The major stock indexes gaped up at the opening Tuesday morning after the news that China's fourth quarter GDP climbed 8.9% from the prior year. Even though that marked a deceleration from the 9.1% annual rate posted in the prior month, it proved better than what had been anticipated by many analysts. Retail sales and industrial production for December also posted double digit increases over the year. Early traders also gave a positive response to an upbeat economic survey from Germany.
This was a reversal of fortune from the negative that futures held throughout the weekend.
Although the early advance took the S&P 500 above the 1300 line for the first time since this past summer, the broad market measure was unable to sustain that level.

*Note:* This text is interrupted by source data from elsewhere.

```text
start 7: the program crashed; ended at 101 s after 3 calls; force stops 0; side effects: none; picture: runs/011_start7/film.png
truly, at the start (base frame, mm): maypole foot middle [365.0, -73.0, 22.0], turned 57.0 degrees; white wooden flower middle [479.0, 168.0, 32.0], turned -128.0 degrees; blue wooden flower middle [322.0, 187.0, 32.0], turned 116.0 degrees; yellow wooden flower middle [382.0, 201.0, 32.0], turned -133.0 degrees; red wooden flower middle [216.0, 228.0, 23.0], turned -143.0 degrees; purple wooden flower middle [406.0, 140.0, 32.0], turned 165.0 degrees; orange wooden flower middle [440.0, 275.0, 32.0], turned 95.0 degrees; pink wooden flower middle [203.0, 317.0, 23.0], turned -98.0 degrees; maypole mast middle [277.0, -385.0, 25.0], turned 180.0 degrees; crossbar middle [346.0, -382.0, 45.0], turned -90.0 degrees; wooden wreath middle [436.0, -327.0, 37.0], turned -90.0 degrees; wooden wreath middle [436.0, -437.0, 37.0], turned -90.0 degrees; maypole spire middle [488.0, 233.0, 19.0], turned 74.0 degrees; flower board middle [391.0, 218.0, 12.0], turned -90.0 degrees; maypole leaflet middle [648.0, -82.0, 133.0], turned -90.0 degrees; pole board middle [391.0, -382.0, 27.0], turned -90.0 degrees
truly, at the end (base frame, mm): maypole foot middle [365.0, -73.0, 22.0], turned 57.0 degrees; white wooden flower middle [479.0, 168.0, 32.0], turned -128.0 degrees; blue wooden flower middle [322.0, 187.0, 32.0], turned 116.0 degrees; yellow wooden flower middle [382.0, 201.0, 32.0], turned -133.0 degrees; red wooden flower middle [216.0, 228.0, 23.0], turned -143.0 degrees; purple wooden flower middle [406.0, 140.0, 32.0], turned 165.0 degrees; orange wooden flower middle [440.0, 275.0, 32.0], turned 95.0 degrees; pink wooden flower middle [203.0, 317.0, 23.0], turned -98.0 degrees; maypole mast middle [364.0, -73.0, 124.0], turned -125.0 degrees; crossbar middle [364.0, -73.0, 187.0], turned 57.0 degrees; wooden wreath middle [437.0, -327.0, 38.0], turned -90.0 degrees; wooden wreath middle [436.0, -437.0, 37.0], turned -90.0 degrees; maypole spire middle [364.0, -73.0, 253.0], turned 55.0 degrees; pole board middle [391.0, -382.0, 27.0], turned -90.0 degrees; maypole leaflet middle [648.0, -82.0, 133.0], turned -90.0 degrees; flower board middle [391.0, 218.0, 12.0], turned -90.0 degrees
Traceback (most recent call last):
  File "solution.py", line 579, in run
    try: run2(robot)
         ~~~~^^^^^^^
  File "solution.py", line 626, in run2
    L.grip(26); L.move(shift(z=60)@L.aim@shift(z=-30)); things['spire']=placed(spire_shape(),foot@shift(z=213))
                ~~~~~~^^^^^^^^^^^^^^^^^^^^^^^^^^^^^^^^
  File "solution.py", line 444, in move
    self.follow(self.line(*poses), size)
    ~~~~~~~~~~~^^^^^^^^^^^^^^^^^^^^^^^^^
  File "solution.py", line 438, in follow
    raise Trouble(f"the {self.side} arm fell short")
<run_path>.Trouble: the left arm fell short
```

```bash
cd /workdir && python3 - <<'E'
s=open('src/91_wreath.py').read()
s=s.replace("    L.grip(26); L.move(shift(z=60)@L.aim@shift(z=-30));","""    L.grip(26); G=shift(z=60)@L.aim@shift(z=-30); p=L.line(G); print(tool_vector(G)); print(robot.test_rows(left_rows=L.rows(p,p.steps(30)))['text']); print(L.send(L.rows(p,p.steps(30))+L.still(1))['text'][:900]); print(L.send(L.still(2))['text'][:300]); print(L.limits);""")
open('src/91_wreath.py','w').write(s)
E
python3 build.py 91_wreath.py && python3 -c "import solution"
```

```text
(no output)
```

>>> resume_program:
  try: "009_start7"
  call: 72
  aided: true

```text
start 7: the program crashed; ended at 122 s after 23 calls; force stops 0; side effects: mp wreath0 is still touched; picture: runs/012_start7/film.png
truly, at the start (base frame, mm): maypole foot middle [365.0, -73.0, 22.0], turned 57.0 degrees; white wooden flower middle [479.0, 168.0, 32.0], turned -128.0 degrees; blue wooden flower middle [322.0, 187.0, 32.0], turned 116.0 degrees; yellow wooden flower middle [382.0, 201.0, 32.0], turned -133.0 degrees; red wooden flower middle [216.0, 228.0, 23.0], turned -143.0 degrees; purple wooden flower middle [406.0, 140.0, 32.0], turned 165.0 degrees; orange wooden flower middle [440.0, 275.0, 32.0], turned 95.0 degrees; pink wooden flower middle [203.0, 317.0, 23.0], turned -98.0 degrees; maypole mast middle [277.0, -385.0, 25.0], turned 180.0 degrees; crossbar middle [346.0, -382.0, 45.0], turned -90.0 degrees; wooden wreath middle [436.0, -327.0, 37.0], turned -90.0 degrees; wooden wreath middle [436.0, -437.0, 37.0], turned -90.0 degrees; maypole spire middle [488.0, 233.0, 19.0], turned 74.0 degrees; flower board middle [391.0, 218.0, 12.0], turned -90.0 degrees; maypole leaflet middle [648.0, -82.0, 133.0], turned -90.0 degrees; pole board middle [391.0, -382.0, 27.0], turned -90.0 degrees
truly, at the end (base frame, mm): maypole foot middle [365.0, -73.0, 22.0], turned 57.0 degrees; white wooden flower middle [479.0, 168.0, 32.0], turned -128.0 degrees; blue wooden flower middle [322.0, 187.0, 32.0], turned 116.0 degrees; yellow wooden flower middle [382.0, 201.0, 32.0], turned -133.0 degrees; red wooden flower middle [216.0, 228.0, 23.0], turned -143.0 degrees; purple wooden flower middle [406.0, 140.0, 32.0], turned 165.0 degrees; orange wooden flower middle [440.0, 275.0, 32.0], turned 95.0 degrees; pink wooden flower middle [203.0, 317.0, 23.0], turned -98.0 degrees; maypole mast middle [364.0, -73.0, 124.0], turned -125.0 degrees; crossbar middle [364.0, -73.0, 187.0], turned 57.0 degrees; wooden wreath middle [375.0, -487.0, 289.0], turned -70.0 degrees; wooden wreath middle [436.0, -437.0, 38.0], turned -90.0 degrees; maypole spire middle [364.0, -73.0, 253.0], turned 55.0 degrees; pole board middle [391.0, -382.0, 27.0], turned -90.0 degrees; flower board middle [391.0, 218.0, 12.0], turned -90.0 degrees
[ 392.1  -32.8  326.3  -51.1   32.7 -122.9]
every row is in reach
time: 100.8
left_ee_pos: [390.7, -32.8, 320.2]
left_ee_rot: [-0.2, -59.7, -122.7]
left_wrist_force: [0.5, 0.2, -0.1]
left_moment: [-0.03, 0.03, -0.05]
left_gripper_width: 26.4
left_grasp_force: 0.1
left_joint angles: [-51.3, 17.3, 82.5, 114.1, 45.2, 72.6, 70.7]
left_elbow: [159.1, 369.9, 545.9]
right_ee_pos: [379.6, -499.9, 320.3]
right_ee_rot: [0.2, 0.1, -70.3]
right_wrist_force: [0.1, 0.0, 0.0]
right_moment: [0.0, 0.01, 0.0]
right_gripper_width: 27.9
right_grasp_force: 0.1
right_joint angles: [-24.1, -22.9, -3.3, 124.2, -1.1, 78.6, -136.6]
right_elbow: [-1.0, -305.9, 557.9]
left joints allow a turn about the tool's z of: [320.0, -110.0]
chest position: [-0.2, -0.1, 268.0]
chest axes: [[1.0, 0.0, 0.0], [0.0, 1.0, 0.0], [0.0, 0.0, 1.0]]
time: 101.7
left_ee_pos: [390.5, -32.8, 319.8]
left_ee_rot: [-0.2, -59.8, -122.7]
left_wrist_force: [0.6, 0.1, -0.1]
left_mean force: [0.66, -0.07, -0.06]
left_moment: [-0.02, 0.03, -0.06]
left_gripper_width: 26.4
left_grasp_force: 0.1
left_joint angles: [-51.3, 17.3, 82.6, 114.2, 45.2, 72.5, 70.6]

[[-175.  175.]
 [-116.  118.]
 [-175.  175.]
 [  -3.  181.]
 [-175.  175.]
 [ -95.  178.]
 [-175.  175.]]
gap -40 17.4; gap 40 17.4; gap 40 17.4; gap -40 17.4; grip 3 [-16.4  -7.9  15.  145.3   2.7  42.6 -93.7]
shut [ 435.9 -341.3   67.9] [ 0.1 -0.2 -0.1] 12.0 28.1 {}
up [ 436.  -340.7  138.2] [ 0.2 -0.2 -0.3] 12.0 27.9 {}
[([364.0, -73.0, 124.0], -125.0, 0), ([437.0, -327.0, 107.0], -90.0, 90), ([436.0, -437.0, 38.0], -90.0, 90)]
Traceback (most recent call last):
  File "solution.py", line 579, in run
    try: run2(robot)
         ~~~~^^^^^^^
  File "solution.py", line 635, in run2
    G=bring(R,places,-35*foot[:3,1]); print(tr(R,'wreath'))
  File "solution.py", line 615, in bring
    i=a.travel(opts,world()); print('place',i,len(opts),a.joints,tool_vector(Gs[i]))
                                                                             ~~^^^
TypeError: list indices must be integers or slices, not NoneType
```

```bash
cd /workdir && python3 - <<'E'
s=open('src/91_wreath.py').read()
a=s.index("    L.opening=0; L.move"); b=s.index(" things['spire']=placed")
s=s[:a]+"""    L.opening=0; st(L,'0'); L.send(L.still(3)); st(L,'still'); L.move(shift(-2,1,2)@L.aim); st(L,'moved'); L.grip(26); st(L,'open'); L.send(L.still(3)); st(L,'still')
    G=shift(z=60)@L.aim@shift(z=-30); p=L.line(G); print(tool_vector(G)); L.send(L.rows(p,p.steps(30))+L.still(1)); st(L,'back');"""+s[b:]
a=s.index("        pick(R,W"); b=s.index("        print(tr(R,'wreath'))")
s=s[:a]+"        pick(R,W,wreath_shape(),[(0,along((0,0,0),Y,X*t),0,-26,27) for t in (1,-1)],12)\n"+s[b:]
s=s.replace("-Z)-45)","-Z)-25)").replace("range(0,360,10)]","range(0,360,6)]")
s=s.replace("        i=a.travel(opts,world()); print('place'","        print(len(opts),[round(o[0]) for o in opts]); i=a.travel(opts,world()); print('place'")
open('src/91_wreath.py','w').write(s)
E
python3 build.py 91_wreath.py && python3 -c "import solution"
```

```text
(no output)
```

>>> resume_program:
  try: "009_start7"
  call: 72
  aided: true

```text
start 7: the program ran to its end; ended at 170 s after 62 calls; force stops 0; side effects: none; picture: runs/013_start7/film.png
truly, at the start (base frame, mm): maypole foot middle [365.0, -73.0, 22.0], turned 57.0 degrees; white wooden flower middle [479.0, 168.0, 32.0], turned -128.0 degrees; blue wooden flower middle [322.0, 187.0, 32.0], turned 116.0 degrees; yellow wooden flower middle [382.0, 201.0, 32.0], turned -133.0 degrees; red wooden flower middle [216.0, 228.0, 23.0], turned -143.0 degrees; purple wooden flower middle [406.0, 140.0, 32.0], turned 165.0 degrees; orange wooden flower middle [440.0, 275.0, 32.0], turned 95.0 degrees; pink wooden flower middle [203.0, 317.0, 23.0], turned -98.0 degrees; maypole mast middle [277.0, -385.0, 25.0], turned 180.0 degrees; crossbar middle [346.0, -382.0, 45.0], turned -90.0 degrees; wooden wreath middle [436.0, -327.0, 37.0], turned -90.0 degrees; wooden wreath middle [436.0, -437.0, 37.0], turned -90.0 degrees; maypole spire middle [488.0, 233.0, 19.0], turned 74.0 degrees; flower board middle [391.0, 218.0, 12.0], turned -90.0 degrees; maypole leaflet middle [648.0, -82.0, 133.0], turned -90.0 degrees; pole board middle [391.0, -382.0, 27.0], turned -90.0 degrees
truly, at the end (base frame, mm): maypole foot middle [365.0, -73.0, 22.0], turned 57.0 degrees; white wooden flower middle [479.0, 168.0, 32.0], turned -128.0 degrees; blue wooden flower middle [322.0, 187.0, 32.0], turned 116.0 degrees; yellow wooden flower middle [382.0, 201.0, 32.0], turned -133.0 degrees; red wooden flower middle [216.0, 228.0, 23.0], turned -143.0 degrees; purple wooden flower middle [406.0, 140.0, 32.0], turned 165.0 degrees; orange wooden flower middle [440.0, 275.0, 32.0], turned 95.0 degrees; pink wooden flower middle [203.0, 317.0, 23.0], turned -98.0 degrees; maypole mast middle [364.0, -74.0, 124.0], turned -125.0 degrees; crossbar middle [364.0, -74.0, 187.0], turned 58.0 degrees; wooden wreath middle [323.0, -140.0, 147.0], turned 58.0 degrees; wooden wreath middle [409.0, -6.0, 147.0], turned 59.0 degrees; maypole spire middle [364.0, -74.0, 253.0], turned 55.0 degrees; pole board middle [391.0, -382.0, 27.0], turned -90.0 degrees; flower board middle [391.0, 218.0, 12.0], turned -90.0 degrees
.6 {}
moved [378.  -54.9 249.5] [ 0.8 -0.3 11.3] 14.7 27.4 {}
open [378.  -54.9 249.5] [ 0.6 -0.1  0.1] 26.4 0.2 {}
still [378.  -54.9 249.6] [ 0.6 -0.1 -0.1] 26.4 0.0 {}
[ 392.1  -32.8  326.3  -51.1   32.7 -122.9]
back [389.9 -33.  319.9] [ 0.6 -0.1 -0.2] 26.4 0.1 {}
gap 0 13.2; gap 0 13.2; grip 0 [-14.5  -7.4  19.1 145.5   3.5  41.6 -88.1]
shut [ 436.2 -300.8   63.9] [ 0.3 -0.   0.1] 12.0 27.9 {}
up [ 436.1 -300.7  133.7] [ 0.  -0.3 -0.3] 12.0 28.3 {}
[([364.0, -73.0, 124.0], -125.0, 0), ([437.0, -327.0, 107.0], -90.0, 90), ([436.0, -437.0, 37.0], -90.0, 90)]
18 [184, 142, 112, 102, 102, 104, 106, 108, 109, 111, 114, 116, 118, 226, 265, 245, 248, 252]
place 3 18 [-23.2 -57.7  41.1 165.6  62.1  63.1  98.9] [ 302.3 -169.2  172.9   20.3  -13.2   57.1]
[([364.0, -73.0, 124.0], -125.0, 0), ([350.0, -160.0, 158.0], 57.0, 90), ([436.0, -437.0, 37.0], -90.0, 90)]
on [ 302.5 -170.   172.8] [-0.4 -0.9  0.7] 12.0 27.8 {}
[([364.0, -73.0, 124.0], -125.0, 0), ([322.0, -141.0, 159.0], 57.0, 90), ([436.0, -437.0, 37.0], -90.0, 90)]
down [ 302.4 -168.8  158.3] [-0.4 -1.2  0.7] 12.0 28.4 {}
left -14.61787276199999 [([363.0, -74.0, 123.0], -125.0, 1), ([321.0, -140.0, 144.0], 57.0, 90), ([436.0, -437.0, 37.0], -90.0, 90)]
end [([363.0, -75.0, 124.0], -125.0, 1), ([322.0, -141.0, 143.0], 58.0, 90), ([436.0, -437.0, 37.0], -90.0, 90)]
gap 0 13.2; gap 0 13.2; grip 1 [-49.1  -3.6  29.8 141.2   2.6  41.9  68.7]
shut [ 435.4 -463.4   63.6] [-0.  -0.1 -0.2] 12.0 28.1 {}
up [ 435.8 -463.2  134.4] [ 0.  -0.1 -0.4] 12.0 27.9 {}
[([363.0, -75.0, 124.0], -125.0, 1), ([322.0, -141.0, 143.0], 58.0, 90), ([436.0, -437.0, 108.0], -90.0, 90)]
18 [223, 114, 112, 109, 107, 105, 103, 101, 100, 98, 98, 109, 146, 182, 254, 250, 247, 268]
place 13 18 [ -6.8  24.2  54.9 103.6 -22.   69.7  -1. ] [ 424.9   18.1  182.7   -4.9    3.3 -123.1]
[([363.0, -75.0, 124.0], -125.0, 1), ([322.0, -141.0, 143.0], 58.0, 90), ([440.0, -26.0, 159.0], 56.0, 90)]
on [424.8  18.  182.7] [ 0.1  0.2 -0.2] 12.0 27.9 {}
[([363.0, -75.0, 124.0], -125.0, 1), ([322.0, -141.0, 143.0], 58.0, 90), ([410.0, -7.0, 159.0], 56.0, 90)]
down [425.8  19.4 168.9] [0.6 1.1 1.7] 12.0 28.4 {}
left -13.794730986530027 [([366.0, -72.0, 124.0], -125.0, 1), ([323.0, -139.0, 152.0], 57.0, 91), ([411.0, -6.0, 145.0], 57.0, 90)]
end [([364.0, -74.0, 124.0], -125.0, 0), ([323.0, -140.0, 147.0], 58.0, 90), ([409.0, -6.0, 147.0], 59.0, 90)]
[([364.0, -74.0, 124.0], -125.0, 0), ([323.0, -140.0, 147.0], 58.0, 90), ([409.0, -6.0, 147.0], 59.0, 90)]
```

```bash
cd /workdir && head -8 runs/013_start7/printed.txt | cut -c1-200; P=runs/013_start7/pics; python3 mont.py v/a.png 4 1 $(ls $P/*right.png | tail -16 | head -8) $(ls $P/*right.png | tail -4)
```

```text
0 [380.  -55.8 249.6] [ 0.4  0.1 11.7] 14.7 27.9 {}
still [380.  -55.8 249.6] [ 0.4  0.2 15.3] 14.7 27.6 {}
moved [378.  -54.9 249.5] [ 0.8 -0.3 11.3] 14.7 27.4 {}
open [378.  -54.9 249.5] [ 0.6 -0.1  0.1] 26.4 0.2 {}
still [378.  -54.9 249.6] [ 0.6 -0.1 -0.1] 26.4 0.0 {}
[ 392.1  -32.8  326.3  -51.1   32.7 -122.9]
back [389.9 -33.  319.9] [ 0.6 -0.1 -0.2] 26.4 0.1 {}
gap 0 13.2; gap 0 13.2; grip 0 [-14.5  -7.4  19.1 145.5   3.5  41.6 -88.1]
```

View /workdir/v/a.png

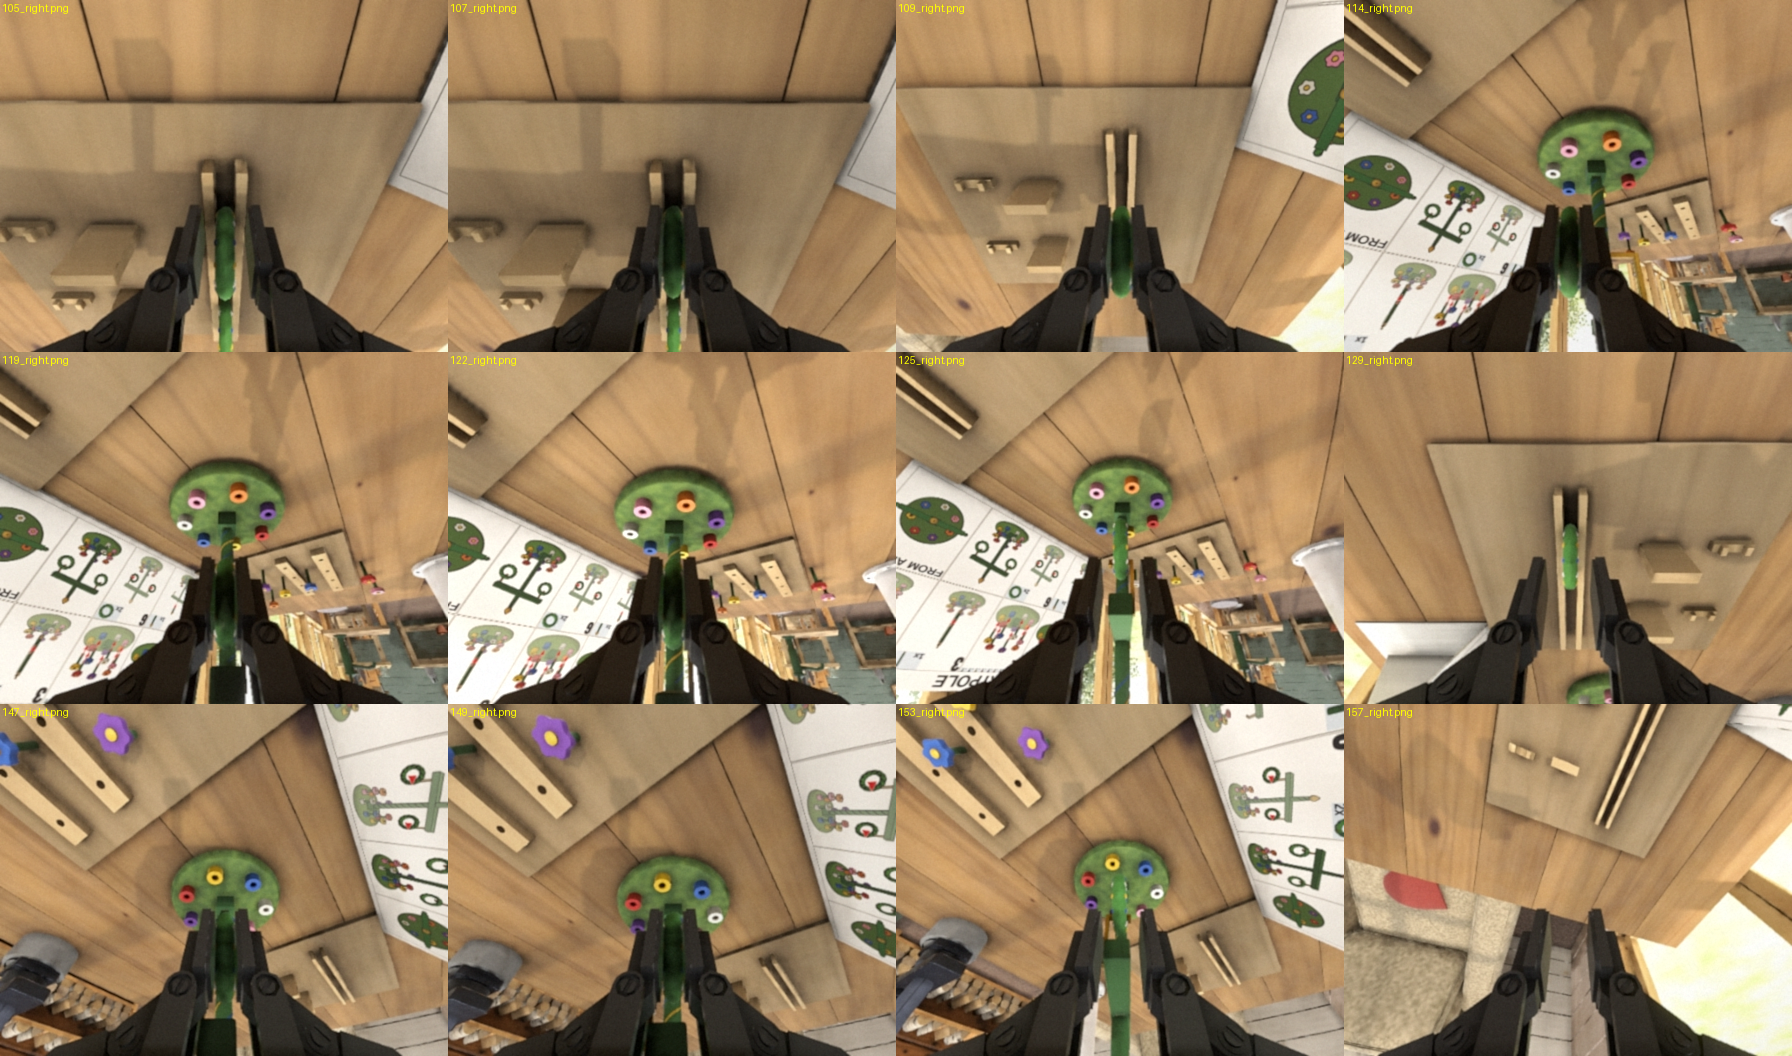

The Nasdaq market was stronger throughout the day and closed well above the previous close, while the S&P 500 essentially closed its gap. This was due to the finacials not holding up well and theya re a big part of the S&P 500 index by weight.
A positive reaction in the way of support to the mid days drop from the early high was encouraging as volume came in heavy and raised both averages forming bottoming tails in the last hour of trade.
It is hard to read too much into this though. while that last hours trade was clearly bullish price action there is heavy resistance right above the current area, and the markets have opened up with gaps in recent trading days. Not a envirnoment condusive to overnight holds. With that in mind, and earnings season getting started it is anyones guess where things may open up the next day.